Recently, the head of the Texas Nationalist Movement, Daniel Miller, wrote an article about the importance of nationalism. The problem is that he confused the concept of nationalism itself. Before I state the problems with the article, I want to make clear that I am a strong supporter of the right of Texans to secede from the United States. My disagreement then, is not with the notion of Texas independence. I support secession essentially on three grounds: as a nationalist, as a de-centralist and as an anti-imperialist (which is closely related to the first position). I would like nothing more than to see the people of Texas throw off the Federal yoke, pull down the Stars and Stripes and kick the Feds out of their State. All of this said, Mr Miller makes some major mistakes in his article and as a nationalist – and furthermore since this relates directly to Southern nationalism – I believe these mistakes have to be addressed.
Mr Miller concluded his article with these words, and they get directly at the point I wish to make:
Texas is a nation. It is our nation and, as such, deserves our loyalty, attention and respect.

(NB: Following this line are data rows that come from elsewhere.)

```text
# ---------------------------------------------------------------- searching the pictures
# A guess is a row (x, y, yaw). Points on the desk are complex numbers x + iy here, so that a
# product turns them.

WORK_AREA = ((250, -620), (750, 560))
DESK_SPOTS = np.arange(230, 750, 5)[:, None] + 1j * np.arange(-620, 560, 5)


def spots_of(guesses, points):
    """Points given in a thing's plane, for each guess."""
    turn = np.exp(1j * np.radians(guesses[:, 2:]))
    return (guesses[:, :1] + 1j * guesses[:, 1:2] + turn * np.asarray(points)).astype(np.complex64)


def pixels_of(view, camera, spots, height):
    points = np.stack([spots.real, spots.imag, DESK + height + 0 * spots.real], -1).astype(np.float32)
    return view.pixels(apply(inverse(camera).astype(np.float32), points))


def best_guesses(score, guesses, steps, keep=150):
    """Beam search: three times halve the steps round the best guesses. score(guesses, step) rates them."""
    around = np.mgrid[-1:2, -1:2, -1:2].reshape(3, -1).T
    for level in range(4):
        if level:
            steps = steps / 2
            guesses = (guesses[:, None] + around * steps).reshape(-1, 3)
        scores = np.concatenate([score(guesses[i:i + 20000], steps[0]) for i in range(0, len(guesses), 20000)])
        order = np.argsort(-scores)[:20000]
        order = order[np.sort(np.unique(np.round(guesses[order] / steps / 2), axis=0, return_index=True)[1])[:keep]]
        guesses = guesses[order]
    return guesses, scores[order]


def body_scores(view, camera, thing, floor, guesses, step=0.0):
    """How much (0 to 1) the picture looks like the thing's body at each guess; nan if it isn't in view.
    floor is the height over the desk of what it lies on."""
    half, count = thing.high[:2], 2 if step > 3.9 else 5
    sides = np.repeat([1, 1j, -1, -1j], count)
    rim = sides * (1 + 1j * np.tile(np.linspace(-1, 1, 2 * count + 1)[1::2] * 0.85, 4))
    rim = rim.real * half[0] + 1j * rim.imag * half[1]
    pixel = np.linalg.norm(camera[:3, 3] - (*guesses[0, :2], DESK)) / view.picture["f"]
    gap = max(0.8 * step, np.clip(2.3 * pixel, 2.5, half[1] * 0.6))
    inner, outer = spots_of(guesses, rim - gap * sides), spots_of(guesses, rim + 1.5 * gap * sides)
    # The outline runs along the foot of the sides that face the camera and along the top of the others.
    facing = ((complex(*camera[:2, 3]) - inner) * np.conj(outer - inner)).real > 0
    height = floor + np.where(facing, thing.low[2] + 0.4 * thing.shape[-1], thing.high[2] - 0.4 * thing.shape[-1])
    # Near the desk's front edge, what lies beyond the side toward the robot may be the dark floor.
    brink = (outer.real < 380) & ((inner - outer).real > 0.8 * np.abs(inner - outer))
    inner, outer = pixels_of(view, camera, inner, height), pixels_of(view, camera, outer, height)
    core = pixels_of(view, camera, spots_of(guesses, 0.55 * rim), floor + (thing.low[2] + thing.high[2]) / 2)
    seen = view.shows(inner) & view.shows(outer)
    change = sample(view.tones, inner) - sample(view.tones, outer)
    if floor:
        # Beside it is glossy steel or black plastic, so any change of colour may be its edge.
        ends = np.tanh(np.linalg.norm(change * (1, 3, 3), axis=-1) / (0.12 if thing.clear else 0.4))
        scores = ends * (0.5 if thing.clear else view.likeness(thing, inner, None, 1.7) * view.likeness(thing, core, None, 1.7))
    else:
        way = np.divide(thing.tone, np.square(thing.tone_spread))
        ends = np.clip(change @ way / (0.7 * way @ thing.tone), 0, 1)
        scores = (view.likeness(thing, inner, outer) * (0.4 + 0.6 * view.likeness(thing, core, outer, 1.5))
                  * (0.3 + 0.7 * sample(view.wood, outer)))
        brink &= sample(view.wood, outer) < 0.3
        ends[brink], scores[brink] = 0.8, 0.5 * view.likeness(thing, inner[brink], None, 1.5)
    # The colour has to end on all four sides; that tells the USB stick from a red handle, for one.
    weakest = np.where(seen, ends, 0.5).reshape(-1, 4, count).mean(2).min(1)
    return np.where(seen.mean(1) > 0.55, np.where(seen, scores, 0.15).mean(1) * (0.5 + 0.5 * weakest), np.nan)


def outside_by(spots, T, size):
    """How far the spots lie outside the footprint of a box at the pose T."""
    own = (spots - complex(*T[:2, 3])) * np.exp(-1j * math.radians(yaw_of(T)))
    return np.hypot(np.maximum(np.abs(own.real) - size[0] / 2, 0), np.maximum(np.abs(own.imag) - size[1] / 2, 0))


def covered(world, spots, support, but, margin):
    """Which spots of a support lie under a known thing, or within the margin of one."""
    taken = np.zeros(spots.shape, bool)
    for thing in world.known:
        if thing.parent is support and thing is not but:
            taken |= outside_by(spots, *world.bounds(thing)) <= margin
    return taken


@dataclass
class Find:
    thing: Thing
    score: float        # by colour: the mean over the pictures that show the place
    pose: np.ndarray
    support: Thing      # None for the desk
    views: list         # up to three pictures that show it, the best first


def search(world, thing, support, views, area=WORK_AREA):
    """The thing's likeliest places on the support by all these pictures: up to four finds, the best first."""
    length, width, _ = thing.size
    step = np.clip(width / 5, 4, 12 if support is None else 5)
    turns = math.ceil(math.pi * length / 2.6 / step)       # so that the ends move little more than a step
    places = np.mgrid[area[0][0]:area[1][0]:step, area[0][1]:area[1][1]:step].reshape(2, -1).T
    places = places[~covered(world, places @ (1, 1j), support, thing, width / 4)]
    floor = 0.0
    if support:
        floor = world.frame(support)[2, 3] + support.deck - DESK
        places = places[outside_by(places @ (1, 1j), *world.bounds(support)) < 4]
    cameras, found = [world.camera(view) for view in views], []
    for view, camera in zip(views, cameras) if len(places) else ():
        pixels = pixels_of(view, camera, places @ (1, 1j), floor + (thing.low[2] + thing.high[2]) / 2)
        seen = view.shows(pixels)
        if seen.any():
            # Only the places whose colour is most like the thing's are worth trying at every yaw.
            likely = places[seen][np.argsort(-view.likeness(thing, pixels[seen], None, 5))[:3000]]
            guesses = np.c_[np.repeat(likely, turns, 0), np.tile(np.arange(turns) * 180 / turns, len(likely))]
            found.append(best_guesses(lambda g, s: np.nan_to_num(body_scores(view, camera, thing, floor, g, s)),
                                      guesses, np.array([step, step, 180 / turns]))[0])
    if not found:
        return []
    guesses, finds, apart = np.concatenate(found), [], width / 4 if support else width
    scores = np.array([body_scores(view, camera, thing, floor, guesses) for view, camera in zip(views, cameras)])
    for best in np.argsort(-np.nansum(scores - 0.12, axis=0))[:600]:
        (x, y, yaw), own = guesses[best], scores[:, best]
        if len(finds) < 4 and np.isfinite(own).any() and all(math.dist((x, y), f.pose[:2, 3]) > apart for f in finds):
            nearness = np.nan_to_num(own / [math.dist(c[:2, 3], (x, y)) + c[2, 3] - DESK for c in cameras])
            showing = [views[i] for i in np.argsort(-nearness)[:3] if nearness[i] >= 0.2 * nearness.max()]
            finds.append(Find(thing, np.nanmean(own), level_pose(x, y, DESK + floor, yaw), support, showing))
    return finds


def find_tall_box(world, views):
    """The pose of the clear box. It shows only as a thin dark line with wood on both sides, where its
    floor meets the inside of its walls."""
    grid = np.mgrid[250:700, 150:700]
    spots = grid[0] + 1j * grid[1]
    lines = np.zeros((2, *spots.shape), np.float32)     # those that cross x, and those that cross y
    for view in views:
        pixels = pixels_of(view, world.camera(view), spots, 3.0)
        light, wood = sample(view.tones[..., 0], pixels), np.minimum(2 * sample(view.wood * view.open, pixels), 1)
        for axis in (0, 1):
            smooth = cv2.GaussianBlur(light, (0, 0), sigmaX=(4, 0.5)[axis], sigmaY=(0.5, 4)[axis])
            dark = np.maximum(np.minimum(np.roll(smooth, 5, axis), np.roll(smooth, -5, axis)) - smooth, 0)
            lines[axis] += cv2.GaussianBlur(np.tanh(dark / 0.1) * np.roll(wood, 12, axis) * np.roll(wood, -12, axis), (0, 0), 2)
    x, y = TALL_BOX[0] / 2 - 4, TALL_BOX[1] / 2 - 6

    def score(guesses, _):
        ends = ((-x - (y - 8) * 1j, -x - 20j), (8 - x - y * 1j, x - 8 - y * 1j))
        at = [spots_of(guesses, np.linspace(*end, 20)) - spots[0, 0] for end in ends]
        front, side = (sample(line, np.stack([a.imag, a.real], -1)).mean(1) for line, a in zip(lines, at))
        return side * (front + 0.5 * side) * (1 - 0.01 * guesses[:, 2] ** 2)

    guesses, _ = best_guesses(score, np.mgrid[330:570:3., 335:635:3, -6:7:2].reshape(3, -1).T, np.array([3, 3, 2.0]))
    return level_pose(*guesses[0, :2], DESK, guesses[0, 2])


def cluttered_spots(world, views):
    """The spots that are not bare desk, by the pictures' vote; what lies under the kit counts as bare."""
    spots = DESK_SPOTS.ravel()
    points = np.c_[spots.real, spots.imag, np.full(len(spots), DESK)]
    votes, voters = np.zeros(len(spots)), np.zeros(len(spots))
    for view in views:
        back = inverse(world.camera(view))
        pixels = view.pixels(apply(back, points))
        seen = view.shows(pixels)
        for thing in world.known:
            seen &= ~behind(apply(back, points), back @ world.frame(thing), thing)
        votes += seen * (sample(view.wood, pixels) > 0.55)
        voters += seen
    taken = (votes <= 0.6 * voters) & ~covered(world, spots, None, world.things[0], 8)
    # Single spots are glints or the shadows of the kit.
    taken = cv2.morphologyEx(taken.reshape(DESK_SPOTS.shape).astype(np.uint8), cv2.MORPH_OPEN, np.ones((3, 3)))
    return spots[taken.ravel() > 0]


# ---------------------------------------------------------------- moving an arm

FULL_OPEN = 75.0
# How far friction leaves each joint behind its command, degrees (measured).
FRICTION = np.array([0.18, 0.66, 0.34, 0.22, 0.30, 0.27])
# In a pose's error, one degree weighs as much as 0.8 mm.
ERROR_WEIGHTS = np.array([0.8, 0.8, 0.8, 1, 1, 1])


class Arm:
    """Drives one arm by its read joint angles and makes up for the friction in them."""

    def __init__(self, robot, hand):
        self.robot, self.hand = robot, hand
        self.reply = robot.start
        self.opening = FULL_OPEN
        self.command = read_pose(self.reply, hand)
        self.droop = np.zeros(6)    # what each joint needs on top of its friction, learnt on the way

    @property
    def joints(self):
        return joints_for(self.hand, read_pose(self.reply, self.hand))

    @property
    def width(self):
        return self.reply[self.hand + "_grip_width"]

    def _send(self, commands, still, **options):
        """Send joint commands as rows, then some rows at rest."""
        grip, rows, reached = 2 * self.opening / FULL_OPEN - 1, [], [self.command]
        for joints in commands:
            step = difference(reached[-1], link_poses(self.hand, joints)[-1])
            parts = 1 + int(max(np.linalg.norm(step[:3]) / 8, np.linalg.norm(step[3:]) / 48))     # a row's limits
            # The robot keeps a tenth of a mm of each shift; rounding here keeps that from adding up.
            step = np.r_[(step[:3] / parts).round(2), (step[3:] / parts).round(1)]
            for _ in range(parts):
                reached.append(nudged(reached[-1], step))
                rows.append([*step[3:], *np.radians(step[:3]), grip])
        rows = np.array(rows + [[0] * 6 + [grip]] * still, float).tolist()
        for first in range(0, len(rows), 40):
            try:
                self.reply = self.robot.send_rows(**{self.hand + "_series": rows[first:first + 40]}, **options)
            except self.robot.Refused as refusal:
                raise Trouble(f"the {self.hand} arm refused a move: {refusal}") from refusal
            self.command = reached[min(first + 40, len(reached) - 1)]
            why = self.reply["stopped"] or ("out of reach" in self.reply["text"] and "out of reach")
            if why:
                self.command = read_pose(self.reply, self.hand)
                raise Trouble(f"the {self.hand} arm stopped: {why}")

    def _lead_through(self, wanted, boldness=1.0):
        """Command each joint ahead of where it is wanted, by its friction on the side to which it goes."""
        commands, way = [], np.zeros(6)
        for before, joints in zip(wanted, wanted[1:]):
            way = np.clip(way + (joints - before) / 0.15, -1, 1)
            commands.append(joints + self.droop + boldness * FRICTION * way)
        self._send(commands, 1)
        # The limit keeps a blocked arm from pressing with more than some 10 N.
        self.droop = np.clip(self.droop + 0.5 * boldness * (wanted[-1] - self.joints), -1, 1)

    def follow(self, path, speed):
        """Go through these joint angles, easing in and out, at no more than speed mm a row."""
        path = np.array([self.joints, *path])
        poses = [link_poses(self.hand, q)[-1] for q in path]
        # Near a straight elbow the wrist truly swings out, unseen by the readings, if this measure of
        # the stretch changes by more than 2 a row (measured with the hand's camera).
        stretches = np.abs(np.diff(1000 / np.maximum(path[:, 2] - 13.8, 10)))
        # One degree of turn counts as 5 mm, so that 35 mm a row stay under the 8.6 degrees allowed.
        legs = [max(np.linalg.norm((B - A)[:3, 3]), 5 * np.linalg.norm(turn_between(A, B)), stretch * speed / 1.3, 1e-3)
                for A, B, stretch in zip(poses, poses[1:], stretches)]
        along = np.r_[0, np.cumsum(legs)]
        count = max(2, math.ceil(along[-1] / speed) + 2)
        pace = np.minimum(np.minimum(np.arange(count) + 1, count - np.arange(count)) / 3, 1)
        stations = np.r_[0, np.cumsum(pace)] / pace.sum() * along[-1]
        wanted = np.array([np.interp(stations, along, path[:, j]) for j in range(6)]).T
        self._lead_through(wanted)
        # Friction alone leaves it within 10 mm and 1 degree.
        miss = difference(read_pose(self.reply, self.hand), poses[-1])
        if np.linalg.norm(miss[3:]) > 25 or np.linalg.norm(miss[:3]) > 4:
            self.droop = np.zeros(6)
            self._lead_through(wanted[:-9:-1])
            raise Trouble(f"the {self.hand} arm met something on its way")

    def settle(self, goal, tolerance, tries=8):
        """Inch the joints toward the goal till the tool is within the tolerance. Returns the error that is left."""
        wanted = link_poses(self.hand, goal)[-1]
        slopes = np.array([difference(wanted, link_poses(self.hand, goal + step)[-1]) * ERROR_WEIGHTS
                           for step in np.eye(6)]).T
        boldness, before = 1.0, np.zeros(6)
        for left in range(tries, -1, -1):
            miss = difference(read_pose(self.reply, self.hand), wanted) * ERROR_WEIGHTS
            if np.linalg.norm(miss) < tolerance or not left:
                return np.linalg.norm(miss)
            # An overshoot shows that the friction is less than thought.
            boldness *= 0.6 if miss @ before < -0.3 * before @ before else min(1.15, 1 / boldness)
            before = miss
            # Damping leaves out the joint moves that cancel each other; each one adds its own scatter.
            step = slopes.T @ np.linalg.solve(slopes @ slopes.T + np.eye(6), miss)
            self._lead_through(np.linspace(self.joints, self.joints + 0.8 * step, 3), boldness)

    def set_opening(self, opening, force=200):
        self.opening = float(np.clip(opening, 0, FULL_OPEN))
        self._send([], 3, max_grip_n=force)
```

Texas Nationalism is the expression of who we are, who we have been and who we can become. It is the fulfillment of the words of Sam Houston.
“Texas will again lift its head and stand among the nations.”
Sam Houston, standing side-by-side with William Barret Travis and the countless others who have given their lives to preserve our nation, along with the people of the world who are exerting those same principles as witness, beckon us, the current generation of Texas Nationalists, to take our place among the nations of the world.
Texas is not a nation. Texas is a government. It is lines on a map defining a particular territory, a flag, a bureaucracy in Austin and so forth. Governments are not nations, no matter if they are independent or not. An independent (sovereign) government is a state. Subordinate governments have many names such as provinces, counties and districts. A nation is an ethnic and cultural group with a shared history and identity. The Japanese are a nation. Japan is not a nation. Japan is a state. The Scots are a nation. Scotland is neither a state nor nation. It is a subordinate government of the United Kingdom (though it may secede from the UK next year and become an independent state). The Finns are a nation. Finland is a state. To make it as simple as possible, a nation is a distinct people while a state is a sovereign government.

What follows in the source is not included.